Cinta akan menghimpun banyak pengorbanan. Seberapa rasa cinta yang dipunyai, maka pengorbanan yang dikeluarkan pun akan semakin besar. Cinta berarti tunduk. Cinta berarti kepatuhan. Itu berarti jika ada cinta, maka bersiaplah melakukan pengorbanan. Lihatlah bagaimana seorang hamba yang mengaku cinta kepada Rabb-nya. Saat ia mengatakan bahwa ia mencintai Tuhan-nya, dengan begitu dia harus tunduk dan patuh kepada apa saja yang diperintahkan dan dilarang. Rela mengorbankan waktu, kesibukan, kesukaan, dan kecenderungan untuk bisa tetap mencintai Tuhan-nya. Memang cinta kepada Rabb adalah cinta tertinggi, tidak ada alasan untuk tidak melakukan pengorbanan. Bagaimana dengan cinta kepada manusia?. Meski cinta kepada Rabb, tidak boleh dipersamakan dengan kecintaan kepada lainnya, tetapi tetap saja cinta kepada sesame manusia pun akan tetap menghimpun pengorbanan. Mengaku cinta pada apapun di dunia ini, berarti bersiap memberikan pengorbanan. Bisa jadi dalam wujud waktu. Bisa jadi dalam bentuk harta. Bisa jadi dalam bentuk perhatian. Bisa jadi dalam bentuk perasaan. Bagian terakhir inilah yang sering menguji rasa cinta. Karena tak ada satupun diantara manusia yang akan benar-benar sempurna. Tak ada yang luput dari kekurangan. Tak ada satu pun manusia yang tak punya kesalahan. Bagaimana mengelola perasaan cinta, jika suatu saat harus dihadapkan pada kesalahan, kekurangan, kecerobohan, kemarahan dari orang dengannya kita telah mendedikasikan rasa cinta. APakah rasa cinta yang telah hadir, atau mungkin yang telah lama ada, atau mungkin yang telah bangga kita kabarkan, atau mungkin yang telah kita gumamkan untuk selalu kita pertahankan dan diperjuangkan akan segera memudar karenanya?. Apakah benar, cinta yang begitu bangga dimiliki begitu mudahnya hilang?. Disinilah cinta akan diuji pengorbanannya. Dari kesemuanya, yang diperlukan adalah pengorbanan untuk menerima kekurangan, memaafkan, dan menuntun menjadi lebih baik. Bukan cinta namanya ketika diuji dengan ketidaksempurnaan langsung pergi dan berpaling. Itu cinta yang belum teruji. Itu cinta yang tak siap menerima. Cinta yang tak bersedia mengorbankan kekecewaannya untuk memperbaiki.

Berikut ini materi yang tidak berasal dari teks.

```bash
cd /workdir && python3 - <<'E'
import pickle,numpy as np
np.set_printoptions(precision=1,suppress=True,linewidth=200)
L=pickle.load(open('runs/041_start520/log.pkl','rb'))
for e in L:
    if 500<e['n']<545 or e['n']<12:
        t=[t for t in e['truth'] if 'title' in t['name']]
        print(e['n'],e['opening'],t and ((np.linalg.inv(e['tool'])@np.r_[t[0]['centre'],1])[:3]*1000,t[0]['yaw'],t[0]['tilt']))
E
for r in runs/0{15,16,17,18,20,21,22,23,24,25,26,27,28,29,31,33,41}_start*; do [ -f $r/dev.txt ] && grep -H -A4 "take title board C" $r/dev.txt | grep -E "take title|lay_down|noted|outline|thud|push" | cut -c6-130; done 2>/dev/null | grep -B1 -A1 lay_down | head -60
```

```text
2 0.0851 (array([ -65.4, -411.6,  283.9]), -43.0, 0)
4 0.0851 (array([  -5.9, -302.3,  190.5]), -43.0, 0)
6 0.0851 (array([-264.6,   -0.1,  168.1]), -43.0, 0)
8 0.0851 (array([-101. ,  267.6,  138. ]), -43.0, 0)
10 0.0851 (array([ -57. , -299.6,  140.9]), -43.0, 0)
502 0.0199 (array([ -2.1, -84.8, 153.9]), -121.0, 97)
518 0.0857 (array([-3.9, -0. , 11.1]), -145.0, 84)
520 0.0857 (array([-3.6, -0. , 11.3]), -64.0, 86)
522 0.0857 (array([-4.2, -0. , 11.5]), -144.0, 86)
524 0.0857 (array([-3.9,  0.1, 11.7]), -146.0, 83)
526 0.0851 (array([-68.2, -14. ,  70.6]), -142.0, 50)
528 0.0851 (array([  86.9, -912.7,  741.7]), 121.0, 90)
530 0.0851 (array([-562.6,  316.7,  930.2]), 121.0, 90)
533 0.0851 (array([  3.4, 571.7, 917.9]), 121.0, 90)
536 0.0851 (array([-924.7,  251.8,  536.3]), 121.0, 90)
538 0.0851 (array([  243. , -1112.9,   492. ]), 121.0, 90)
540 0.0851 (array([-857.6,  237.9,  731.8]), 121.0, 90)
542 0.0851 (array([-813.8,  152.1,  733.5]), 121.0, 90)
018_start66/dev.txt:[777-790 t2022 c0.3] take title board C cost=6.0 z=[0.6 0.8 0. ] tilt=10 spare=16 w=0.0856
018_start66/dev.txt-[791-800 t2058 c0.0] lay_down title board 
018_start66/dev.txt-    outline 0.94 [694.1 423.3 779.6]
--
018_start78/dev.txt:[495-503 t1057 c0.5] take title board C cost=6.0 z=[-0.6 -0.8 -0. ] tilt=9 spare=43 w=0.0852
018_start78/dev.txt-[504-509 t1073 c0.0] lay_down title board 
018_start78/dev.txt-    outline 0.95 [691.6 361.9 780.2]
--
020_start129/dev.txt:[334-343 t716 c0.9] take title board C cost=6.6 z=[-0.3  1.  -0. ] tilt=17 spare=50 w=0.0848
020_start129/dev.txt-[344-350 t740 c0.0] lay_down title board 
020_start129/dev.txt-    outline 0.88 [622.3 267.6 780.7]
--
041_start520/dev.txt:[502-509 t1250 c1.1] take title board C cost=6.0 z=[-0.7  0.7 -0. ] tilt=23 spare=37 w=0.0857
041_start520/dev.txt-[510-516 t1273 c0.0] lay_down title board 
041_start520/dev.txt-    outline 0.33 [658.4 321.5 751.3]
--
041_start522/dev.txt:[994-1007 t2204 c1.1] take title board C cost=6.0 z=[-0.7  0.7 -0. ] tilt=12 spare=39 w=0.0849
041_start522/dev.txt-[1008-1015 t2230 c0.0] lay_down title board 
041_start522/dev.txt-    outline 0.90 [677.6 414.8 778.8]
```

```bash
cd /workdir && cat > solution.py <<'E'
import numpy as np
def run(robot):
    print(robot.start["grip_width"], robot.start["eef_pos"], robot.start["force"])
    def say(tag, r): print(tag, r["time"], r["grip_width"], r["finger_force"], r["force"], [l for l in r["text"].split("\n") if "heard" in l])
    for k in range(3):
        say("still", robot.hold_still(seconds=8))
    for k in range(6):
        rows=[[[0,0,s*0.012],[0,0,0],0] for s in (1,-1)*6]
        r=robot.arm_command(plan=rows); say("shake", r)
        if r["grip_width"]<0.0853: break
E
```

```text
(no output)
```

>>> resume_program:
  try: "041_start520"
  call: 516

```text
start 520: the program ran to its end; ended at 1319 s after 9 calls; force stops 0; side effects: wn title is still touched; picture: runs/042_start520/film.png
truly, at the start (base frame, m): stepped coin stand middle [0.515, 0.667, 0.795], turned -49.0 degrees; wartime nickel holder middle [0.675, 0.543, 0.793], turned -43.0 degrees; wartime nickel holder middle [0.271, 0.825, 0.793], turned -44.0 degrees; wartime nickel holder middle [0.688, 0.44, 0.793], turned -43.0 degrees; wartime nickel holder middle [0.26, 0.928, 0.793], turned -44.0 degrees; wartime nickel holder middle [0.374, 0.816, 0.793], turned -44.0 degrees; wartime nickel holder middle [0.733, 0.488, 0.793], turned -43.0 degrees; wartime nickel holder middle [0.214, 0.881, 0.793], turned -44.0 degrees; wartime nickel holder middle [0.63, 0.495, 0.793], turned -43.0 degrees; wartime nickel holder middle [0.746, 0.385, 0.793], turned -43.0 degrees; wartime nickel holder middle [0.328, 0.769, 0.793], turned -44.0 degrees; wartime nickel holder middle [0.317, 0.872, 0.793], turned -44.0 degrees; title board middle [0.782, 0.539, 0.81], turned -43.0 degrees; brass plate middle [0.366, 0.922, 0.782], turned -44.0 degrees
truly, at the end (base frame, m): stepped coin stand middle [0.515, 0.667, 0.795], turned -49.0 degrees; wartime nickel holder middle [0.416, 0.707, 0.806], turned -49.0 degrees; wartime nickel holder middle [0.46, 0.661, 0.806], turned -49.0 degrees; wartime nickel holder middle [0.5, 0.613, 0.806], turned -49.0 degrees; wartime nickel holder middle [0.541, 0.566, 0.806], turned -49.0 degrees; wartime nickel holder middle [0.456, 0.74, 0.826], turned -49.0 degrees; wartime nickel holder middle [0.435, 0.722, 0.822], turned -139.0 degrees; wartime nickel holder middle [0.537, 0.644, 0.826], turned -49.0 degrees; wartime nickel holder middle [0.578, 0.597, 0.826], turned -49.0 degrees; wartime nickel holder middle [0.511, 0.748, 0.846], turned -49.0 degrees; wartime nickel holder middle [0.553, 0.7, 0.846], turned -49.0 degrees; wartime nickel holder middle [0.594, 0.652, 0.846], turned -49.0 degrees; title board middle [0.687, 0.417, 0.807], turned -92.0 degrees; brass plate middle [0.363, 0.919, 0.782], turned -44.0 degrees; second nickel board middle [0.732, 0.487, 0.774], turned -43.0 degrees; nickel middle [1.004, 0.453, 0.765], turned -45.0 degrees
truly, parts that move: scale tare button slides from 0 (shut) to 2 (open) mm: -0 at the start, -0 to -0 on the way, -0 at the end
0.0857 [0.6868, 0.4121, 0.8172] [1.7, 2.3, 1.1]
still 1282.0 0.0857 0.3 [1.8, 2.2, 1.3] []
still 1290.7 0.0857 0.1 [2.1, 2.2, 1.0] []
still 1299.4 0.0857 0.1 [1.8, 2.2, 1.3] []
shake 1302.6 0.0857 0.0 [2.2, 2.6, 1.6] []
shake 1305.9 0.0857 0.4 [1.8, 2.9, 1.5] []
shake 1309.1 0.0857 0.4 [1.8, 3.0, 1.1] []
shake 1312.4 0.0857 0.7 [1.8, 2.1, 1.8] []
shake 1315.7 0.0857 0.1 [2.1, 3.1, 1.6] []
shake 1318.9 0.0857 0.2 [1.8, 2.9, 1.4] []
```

Apapun legitimasi dari cinta yang diucapkan. Ingatlah pelajaran kali ini, bahwa: “cinta tak selalu mengoleksi kata senang. Cinta tak memilih kondisi. Cinta tak memilah waktu. Dan cinta akan selalu menghimpun banyak pengorbanan”. Trima kasih ibu…..
Tulisan terinspirasi dari sosok ibu yang dikirimkan Allah untukku. Semoga Allah selalu dalam lindungan Allah. Bapak… Syafaakallah.. Laa Ba’sa Thohuurun Insya Allah. Smoga lekas sembuh.